Perhaps the economy will take off next year, and the political fog will lift. I don’t think so. We are experiencing very deep and fundamental crisis in the American democratic project. The unifying myth of the middle class seems to have passed its use-by date.
During the first century of the American Republic, the yeoman farmer served as the mythic ideal citizen. Thomas Jefferson trumpeted him as the foundation of democracy. His vocation, wrote Horace Greeley, “conduces most directly and palpably to a reverence for Honesty and Truth,” and thus “leads to manliness of character.” Too busy breaking sod to enter into political plots, his can-do mentality shuns political machinations, and his independence makes him an enemy of tyranny.
But America changed. By the end of Horace Greeley’s life, men were flocking to cities and factories to find work. Whether on the South Side of Chicago or Squirrel Hill in Pittsburgh, the yeoman farmer of old was replaced by a new kind of man—the worker. And a new class emerged—the working class.
Then came the global economic crises of the 1930s, a decade when everything seemed about to explode—and a great deal did. Both nineteenth century liberalism and older forms of elite paternalism lost their constituencies. In their places emerged new ideologies: Marxism and fascism at first, and then the approach that succeeded in defining the second half of the twentieth century: social democracy.
With social democracy—the successful combination of large-scale government with free enterprise—came a new social reality, a middle class
The very name evokes its political significance. Neither high nor low, neither rapacious industrialists nor striking workers, this new class provided America with its new democratic myth.
Whether or not this myth was ever entirely true is of little moment. It is sufficient to acknowledge its power over the American imagination, so much so that sociologists formulated terms like “lower middle class” and “upper middle class” to do justice to the fact that in recent decades the overwhelming majority of Americans thought of themselves as being middle class.
Since World War II our political culture has been organized around a contest for the loyalty of the middle class, which meant that, however partisan, both parties served the same constituency. This created the unity necessary to broker deals to meet many crises, some of which were very severe, as anyone who was alive in the sixties will remember.
Today the middle class myth seems less and less believable. Globalization has led to profound economic changes. Chinese workers now compete with people in North Carolina who work in furniture factories and textile mills. The consequences have not been good for high school educated Americans. And it’s not just economic stress. Divorce, serial cohabitation, out of wedlock children: middle class family life is now more difficult to manage and sustain.
The middle class has been eroded from the top as well. The 1 percent singled out by the Occupy Wall Street is actually about 20 percent.

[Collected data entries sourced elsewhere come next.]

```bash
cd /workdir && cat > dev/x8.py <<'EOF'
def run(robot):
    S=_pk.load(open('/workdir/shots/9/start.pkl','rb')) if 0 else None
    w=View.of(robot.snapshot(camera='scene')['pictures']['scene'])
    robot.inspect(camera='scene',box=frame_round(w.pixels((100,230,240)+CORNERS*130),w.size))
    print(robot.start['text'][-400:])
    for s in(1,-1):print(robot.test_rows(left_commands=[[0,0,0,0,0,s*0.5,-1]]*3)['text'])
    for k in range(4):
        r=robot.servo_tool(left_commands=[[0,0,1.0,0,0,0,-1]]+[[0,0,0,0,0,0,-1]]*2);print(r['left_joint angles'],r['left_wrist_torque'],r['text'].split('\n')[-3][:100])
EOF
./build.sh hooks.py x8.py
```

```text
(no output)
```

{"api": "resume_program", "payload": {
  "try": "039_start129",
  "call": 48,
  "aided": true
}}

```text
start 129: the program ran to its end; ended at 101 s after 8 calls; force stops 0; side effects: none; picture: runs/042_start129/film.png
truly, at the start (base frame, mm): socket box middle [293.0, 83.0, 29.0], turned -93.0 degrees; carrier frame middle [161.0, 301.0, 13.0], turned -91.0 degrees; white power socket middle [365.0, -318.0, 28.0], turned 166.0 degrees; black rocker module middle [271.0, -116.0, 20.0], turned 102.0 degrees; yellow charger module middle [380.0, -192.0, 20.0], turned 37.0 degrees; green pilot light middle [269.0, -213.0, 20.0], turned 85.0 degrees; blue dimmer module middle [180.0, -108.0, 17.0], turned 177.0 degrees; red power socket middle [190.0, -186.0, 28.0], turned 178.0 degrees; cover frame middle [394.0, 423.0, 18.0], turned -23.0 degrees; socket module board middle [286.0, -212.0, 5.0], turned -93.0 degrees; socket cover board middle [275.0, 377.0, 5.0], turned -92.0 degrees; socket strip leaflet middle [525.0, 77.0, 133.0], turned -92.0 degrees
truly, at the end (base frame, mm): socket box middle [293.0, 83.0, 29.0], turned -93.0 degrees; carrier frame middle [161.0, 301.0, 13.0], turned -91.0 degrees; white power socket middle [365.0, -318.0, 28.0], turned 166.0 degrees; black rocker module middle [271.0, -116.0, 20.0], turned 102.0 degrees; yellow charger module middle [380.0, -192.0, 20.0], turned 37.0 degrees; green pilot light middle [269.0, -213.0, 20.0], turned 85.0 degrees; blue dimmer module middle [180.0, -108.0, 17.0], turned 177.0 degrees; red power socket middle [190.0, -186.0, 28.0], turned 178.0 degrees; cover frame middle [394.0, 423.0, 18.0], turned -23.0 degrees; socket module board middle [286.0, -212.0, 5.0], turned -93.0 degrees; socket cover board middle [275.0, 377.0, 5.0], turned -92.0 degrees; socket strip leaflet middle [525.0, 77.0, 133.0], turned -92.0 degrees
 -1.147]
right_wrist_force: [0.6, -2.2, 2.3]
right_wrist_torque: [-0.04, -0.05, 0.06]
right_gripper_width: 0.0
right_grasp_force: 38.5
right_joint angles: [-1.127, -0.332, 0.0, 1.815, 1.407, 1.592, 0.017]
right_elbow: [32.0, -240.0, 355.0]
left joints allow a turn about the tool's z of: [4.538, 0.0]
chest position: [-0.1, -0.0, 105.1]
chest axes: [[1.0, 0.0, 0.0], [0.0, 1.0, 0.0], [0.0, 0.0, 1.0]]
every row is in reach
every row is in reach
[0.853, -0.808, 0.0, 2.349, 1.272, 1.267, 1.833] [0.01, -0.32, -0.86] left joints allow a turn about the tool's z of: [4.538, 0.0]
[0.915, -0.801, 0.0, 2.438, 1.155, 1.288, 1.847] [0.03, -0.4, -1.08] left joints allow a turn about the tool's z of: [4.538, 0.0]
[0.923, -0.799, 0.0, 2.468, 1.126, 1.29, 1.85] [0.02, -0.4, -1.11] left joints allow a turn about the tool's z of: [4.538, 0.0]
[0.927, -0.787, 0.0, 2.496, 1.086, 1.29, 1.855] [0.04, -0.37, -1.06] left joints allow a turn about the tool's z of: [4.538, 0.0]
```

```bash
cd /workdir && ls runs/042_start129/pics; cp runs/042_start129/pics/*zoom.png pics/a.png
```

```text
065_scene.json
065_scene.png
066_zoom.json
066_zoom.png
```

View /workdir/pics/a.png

They and their children are well positioned to staff and profit from increasingly international markets and bureaucracies, features of globalization likely to become more and more important in the future. Moreover, for all the moral relativism abroad in elite culture, the top 20 percent have largely preserved the family-sustaining mores of the old bourgeois morality.
Like the yeoman farmers a hundred years or so ago who rallied behind William Jennings Bryan, middle class conservatives intuitively know that their era is ending. Today their cross of gold is the cross of government: regulation, taxes, spending, and deficits. They will rally behind any preacher, no matter how improbable, who sermonizes against these evils, as the serial enthusiasms for Rick Perry, then Herman Cain, and now Gingrich demonstrates.
The Democrats have their own difficulties. Poll data shows the hardcore liberals are frustrated with Obama. Like the Republican Party, the Democratic Party has been built around the now failing middle class myth, and it’s Establishment, which is insulated from social reality, as all Establishment are, is also being disoriented by voters who are living that failure. Everybody cannot be a government employee.
Without a unifying myth, which requires at least a plausible basis in social reality, our democratic mode of government tends toward intense conflicts, and only pragmatic, temporary truces, for the ideological and social bases for lasting compromise becomes weak. This is what we see happening today. Both parties are devolving toward constituencies that have less and less overlap.
Today’s political polarization may continue for a long time. Unifying myths cannot be made to order. They are not invented but minted, shaped and formed out of pre-existing social realities by the sharp blows of political rhetoric.
Can we re-engineer social democracy to protect and sustain the now fragile middle class? Is there a new social reality around that will provide a new basis for social stability? I don’t know, but of this I’m sure: You can win elections with 51 percent of the vote, but in a democratic culture you can’t rule without a unifying myth that commands the assent of a super-majority.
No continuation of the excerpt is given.